William E. Brock, Secretary of Labor v. Dow Chemical U.S.A., an Operating Unit of the Dow Chemical Co., a Corp. And Occupational Safety & Health Review Commission, Dow Chemical U.S.A. v. Secretary of Labor

801 F.2d 926, 12 OSHC (BNA) 2135, 1986 U.S. App. LEXIS 30869
CourtCourt of Appeals for the Seventh Circuit
DecidedSeptember 16, 1986
Docket85-2541
StatusPublished

This text of 801 F.2d 926 (William E. Brock, Secretary of Labor v. Dow Chemical U.S.A., an Operating Unit of the Dow Chemical Co., a Corp. And Occupational Safety & Health Review Commission, Dow Chemical U.S.A. v. Secretary of Labor) is published on Counsel Stack Legal Research, covering Court of Appeals for the Seventh Circuit primary law. Counsel Stack provides free access to over 12 million legal documents including statutes, case law, regulations, and constitutions.

Bluebook
William E. Brock, Secretary of Labor v. Dow Chemical U.S.A., an Operating Unit of the Dow Chemical Co., a Corp. And Occupational Safety & Health Review Commission, Dow Chemical U.S.A. v. Secretary of Labor, 801 F.2d 926, 12 OSHC (BNA) 2135, 1986 U.S. App.

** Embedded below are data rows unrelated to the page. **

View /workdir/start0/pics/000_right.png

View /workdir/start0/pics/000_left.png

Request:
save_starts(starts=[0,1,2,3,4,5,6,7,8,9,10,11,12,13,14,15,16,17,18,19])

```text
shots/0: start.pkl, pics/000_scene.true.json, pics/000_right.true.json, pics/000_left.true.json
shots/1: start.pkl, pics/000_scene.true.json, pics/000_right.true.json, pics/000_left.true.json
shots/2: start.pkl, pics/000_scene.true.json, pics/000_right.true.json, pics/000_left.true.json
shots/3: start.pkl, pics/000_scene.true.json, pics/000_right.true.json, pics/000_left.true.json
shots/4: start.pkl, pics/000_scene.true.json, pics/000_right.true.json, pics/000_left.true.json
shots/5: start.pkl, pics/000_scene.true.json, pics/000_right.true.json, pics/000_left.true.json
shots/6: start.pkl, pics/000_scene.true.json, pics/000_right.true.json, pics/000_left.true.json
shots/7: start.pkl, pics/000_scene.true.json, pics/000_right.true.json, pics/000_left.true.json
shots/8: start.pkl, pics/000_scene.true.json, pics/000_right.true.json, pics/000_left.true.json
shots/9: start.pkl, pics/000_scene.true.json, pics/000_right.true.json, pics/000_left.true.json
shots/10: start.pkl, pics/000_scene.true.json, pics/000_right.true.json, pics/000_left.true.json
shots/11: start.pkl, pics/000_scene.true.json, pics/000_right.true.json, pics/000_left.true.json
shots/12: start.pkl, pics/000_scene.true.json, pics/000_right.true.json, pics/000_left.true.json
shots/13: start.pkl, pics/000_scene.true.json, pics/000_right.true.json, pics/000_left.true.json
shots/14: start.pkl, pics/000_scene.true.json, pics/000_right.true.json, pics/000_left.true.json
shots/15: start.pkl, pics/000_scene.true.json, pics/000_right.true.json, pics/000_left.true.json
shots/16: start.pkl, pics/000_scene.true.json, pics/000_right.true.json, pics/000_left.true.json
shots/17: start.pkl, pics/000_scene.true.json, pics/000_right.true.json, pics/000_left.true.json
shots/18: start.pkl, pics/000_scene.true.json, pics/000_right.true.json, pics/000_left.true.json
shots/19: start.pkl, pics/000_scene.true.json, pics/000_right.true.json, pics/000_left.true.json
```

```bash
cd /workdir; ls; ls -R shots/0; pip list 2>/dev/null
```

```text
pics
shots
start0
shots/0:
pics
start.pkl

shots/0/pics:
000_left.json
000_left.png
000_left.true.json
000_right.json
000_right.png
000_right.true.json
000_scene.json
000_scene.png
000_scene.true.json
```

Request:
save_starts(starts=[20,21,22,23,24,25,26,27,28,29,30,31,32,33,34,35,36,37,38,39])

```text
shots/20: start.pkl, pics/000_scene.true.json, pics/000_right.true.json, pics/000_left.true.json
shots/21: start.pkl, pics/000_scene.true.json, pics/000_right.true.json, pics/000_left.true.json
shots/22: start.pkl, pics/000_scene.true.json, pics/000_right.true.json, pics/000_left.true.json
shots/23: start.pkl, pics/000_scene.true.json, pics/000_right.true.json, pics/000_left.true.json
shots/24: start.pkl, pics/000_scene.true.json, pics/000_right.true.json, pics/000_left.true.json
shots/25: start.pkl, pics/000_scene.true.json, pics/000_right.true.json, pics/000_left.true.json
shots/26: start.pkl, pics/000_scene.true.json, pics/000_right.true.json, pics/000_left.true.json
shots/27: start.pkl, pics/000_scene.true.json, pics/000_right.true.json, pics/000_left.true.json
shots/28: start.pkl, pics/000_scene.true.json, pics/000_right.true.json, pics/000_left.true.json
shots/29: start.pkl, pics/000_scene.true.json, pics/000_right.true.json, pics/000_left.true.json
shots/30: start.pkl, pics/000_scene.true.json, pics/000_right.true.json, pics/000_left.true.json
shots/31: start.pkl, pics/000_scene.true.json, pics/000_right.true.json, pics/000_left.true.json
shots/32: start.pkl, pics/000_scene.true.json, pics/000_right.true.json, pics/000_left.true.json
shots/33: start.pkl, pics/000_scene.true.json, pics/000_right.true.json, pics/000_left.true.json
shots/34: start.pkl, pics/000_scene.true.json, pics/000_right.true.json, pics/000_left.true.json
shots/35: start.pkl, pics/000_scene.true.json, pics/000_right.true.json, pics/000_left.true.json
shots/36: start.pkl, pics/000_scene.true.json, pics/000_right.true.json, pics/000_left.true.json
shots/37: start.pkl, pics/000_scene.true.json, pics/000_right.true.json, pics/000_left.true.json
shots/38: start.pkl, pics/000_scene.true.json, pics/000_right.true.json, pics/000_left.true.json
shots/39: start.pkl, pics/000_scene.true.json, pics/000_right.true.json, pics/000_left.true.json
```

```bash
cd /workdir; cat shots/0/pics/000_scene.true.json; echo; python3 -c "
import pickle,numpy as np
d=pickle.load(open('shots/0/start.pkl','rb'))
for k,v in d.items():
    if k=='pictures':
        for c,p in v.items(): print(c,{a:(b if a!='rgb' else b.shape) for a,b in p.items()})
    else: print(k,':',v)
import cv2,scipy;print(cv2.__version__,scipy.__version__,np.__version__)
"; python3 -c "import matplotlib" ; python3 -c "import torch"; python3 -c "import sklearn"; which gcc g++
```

LEXIS 30869 (7th Cir. 1986).

Opinion

801 F.2d 926

55 USLW 2203, 12 O.S.H. Cas.(BNA) 2135,
1986-1987 O.S.H.D. ( 27,690

William E. BROCK, Secretary of Labor, Petitioner,
v.
DOW CHEMICAL U.S.A., an Operating Unit of the Dow Chemical
Co., a Corp. and Occupational Safety & Health
Review Commission, Respondents.
DOW CHEMICAL U.S.A., Petitioner,
v.
SECRETARY OF LABOR, Respondent.

Nos. 85-2541, 85-2545.

United States Court of Appeals,
Seventh Circuit.

Argued May 6, 1986.
Decided Sept. 16, 1986.

Sandra Lord, Dept. of Labor, Washington, D.C., for petitioner.

Robert Moran, Washington, D.C., for respondents.

Before CUDAHY and COFFEY, Circuit Judges, and ESCHBACH, Senior Circuit Judge.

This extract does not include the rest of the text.